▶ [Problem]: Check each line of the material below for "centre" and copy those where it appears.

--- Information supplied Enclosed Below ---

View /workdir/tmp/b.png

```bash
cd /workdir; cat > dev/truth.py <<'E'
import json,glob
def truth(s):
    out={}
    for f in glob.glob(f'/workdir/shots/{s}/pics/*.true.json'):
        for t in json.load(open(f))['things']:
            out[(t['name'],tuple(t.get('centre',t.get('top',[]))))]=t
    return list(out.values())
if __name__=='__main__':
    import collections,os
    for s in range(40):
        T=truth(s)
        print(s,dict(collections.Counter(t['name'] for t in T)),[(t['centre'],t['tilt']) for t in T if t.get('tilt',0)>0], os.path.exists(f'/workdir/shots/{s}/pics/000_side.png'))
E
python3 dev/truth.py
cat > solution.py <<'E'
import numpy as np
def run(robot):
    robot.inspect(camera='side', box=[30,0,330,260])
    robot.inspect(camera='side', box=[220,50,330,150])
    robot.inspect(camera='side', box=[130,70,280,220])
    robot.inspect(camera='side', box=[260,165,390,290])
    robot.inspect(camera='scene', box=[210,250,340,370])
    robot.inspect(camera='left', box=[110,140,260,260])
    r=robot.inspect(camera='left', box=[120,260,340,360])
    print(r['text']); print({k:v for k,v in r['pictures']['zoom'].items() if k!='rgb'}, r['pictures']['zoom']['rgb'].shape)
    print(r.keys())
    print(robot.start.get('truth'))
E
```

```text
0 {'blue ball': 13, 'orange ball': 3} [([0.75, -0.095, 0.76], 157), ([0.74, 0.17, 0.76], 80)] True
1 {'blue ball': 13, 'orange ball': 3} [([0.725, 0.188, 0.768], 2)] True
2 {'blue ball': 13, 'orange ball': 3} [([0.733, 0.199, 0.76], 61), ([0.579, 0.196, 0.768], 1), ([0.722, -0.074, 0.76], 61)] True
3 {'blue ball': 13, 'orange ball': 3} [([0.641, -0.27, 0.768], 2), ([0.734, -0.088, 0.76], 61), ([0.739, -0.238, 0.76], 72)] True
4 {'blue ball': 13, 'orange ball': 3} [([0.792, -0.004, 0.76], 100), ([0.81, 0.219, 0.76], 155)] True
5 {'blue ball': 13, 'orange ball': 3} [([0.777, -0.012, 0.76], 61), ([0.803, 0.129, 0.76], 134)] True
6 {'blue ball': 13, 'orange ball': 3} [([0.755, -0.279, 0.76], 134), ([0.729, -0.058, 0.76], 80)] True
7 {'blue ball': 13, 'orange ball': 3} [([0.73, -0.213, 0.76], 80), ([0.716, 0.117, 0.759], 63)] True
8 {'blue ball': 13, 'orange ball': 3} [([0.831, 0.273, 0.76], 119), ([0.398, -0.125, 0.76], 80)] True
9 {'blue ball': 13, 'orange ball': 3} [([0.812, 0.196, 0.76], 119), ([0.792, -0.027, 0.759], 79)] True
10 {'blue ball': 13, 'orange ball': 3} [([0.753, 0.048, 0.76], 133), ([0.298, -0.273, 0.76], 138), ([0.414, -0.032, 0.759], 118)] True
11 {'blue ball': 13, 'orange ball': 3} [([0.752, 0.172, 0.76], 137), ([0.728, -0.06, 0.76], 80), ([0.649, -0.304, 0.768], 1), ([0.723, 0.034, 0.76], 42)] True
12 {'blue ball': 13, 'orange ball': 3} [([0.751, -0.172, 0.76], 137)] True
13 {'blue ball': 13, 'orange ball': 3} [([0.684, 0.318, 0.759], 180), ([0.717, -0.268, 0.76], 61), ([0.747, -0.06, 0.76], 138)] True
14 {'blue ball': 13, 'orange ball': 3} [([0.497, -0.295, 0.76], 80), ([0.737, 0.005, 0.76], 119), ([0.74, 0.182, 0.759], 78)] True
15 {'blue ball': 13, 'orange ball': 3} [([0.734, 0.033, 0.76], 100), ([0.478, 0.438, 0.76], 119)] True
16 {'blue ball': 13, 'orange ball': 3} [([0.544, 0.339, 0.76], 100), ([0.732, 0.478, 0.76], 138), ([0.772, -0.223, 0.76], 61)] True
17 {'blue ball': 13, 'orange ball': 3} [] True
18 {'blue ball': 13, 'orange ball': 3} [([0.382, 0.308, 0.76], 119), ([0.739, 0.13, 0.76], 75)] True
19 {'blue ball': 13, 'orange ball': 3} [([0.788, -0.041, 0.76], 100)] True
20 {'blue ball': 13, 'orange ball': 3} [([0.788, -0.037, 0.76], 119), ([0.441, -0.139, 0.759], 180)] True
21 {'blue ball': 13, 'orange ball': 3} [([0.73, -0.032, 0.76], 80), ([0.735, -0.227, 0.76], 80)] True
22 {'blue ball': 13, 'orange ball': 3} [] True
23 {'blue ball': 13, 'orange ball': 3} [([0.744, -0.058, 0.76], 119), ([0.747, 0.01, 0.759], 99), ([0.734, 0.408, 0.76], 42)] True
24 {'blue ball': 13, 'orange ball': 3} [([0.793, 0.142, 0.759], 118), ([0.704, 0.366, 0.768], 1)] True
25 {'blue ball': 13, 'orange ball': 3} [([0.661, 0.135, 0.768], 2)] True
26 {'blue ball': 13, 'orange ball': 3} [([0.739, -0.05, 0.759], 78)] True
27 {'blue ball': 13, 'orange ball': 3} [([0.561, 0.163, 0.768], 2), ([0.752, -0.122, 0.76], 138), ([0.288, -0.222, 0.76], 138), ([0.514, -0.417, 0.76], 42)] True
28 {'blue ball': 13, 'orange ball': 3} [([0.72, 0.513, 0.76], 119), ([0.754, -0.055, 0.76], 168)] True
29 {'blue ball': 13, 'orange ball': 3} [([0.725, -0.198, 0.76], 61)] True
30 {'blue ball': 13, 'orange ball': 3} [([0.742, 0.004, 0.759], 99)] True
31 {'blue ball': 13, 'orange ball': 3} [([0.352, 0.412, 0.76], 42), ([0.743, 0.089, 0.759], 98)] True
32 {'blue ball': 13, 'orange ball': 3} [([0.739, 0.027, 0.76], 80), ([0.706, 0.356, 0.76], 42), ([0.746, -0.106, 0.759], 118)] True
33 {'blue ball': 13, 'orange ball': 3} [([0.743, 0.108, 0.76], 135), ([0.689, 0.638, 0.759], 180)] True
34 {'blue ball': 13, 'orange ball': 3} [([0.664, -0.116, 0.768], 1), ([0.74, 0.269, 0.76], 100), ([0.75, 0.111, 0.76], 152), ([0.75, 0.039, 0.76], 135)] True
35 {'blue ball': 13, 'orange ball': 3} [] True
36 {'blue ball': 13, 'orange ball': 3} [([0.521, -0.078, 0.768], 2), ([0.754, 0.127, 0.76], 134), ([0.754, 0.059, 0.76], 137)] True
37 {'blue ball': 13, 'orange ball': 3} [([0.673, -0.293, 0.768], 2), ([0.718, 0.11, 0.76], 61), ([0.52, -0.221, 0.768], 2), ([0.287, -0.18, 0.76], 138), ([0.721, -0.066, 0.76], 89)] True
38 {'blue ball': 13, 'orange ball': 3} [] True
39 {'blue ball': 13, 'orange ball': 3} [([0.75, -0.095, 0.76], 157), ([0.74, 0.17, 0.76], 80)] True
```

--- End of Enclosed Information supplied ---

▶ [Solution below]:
            out[(t['name'],tuple(t.get('centre',t.get('top',[]))))]=t
        print(s,dict(collections.Counter(t['name'] for t in T)),[(t['centre'],t['tilt']) for t in T if t.get('tilt',0)>0], os.path.exists(f'/workdir/shots/{s}/pics/000_side.png'))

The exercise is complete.